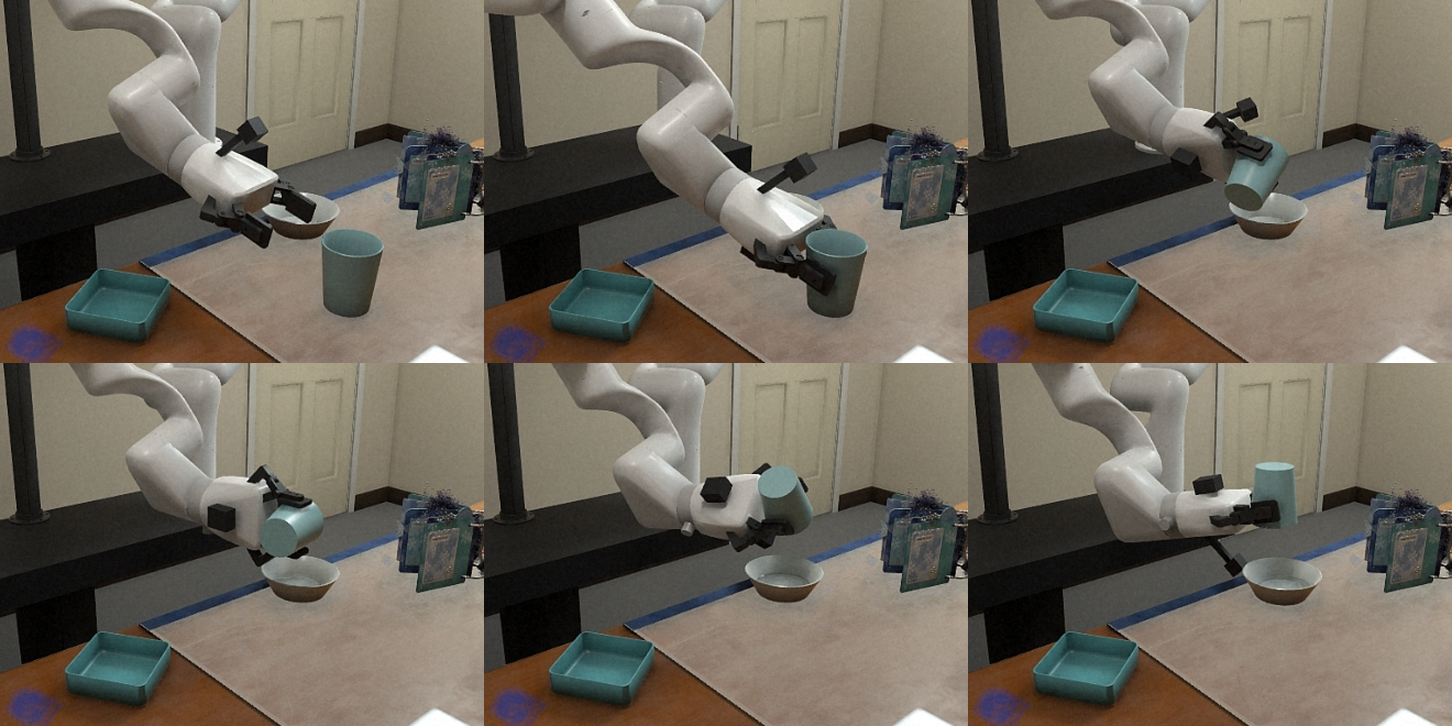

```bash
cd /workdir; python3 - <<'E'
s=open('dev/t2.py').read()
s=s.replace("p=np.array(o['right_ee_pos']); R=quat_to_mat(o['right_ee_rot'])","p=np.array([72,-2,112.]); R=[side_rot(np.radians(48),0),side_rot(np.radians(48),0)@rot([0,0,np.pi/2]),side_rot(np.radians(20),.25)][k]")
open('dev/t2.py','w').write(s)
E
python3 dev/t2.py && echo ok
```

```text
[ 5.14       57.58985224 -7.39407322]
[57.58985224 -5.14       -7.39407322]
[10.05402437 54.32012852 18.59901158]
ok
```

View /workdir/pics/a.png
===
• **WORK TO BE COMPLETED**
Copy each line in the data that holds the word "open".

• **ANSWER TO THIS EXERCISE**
s=open('dev/t2.py').read()
open('dev/t2.py','w').write(s)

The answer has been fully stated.